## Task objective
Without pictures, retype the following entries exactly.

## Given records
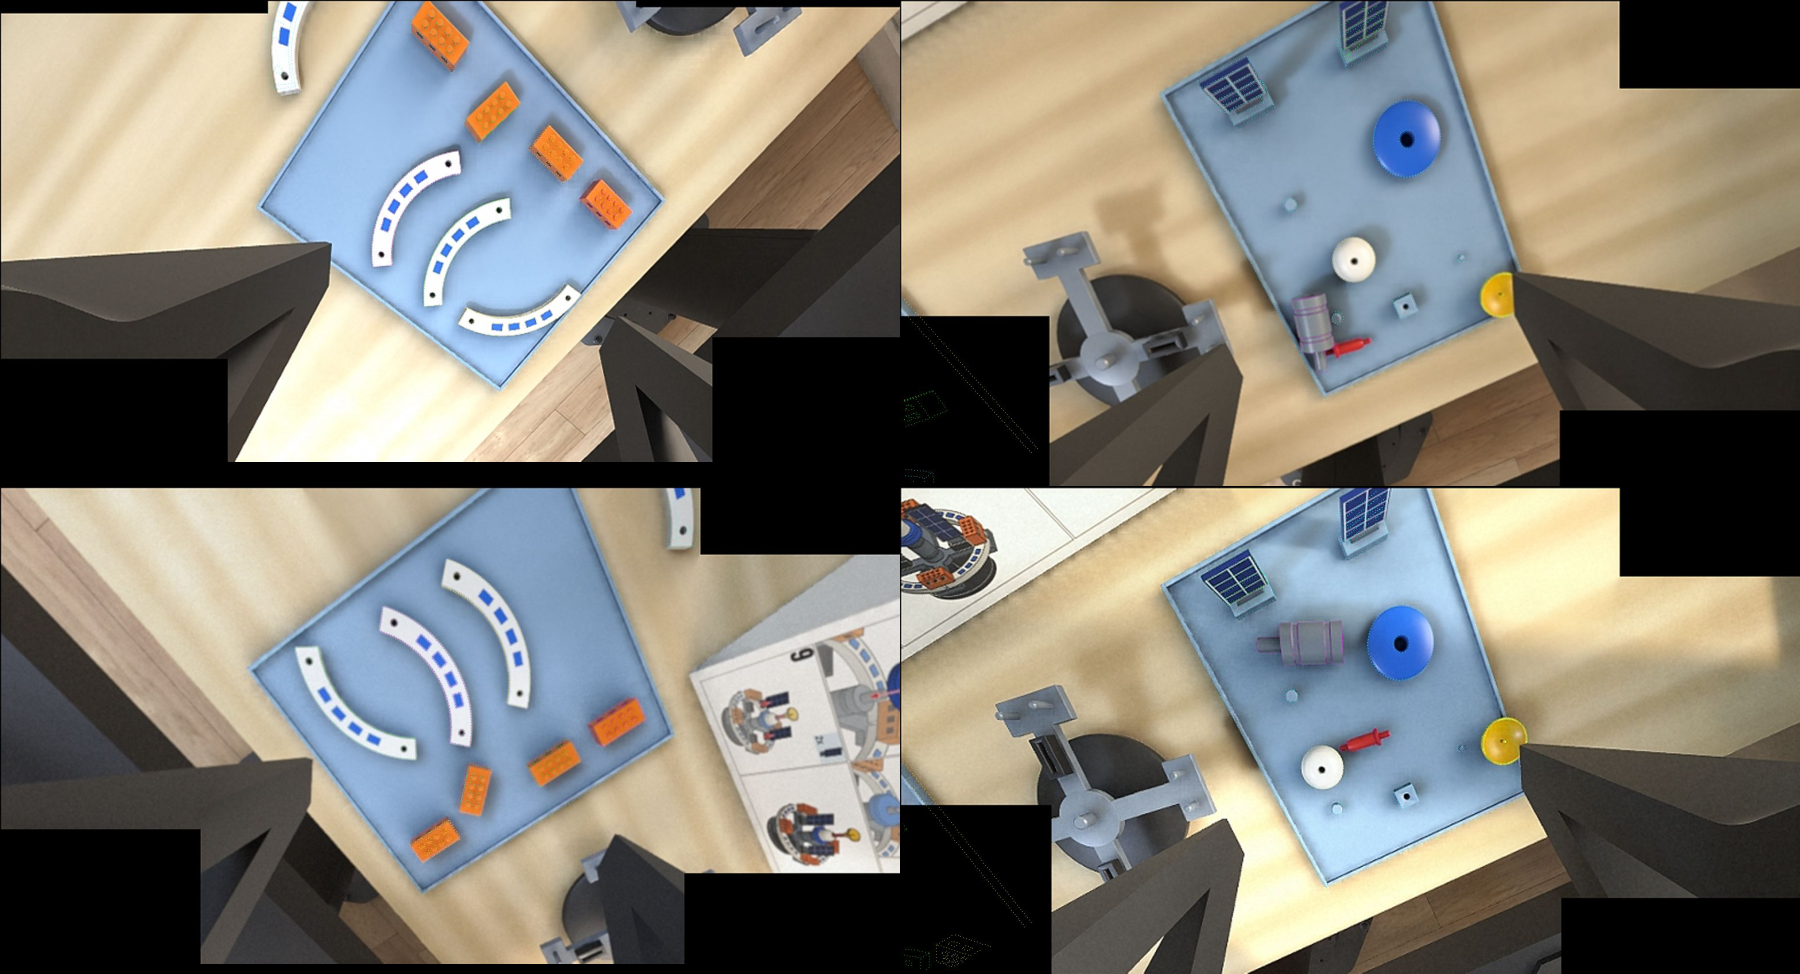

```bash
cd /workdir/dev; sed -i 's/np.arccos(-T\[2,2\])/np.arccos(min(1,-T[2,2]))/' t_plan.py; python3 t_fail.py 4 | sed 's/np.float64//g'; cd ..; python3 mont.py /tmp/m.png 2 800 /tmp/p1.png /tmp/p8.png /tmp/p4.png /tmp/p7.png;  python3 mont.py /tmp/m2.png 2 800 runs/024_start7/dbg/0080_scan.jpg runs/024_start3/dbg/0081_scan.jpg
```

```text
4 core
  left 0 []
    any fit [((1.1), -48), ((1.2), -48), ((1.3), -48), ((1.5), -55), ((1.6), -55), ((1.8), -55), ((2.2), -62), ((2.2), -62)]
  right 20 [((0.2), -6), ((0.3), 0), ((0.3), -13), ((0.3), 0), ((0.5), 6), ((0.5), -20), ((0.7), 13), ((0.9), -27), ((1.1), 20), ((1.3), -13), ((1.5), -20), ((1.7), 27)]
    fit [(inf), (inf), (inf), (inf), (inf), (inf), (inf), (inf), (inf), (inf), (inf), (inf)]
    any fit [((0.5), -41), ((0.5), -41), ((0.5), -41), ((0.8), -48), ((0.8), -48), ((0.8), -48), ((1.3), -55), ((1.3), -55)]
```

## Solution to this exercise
```bash
cd /workdir/dev; sed -i 's/np.arccos(-T\[2,2\])/np.arccos(min(1,-T[2,2]))/' t_plan.py; python3 t_fail.py 4 | sed 's/np.float64//g'; cd ..; python3 mont.py /tmp/m.png 2 800 /tmp/p1.png /tmp/p8.png /tmp/p4.png /tmp/p7.png;  python3 mont.py /tmp/m2.png 2 800 runs/024_start7/dbg/0080_scan.jpg runs/024_start3/dbg/0081_scan.jpg
```

```text
4 core
  left 0 []
    any fit [((1.1), -48), ((1.2), -48), ((1.3), -48), ((1.5), -55), ((1.6), -55), ((1.8), -55), ((2.2), -62), ((2.2), -62)]
  right 20 [((0.2), -6), ((0.3), 0), ((0.3), -13), ((0.3), 0), ((0.5), 6), ((0.5), -20), ((0.7), 13), ((0.9), -27), ((1.1), 20), ((1.3), -13), ((1.5), -20), ((1.7), 27)]
    fit [(inf), (inf), (inf), (inf), (inf), (inf), (inf), (inf), (inf), (inf), (inf), (inf)]
    any fit [((0.5), -41), ((0.5), -41), ((0.5), -41), ((0.8), -48), ((0.8), -48), ((0.8), -48), ((1.3), -55), ((1.3), -55)]
```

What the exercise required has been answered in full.